La escasez de agua ha dejado de ser un problema ambiental para convertirse en un riesgo operativo crítico; descubre cómo las industrias están adaptando su resiliencia ante esta nueva realidad.
Por: Rodrigo Pujol Del Toro
México se encuentra en una encrucijada crítica. Con regiones que demandan entre el 40% y el 80% de sus recursos hídricos anuales, el país enfrenta un panorama donde el agua ya no es un insumo ilimitado, sino un factor determinante para la continuidad de los negocios.
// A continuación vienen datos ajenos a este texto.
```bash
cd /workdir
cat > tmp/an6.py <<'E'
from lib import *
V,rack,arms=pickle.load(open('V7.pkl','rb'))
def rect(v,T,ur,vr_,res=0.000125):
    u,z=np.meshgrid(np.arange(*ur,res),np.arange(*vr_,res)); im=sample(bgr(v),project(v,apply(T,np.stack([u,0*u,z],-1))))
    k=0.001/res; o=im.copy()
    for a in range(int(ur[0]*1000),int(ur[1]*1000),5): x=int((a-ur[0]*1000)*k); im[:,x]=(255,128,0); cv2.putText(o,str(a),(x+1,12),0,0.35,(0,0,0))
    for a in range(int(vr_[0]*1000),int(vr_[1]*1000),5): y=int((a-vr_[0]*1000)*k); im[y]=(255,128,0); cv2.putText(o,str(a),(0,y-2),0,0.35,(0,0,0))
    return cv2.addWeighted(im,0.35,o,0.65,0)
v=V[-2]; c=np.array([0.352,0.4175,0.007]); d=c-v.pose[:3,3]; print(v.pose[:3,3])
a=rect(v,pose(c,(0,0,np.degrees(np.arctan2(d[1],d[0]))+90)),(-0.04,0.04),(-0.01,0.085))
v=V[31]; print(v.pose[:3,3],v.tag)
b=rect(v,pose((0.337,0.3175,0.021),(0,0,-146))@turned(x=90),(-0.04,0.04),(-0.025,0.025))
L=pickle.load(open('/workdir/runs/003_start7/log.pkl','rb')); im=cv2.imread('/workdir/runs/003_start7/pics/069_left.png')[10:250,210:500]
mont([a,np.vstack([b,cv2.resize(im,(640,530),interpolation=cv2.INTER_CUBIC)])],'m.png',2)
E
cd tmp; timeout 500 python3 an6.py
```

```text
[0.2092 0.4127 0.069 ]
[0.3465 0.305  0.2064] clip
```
Lo más preocupante es que el 60% del PIB nacional se genera precisamente en zonas con estrés hídrico extremo, principalmente en polos industriales como Nuevo León, el Estado de México, Baja California y el Bajío.
Como señala Carlos Pasquel, director de Responsabilidad Civil y ESG en HDI Global México, la presión sobre el agua está forzando a las empresas a una reconfiguración total: desde el cumplimiento regulatorio estricto hasta la trazabilidad absoluta de sus descargas. Ya no basta con ser eficientes; ahora es obligatorio ser resilientes ante escenarios de escasez prolongada.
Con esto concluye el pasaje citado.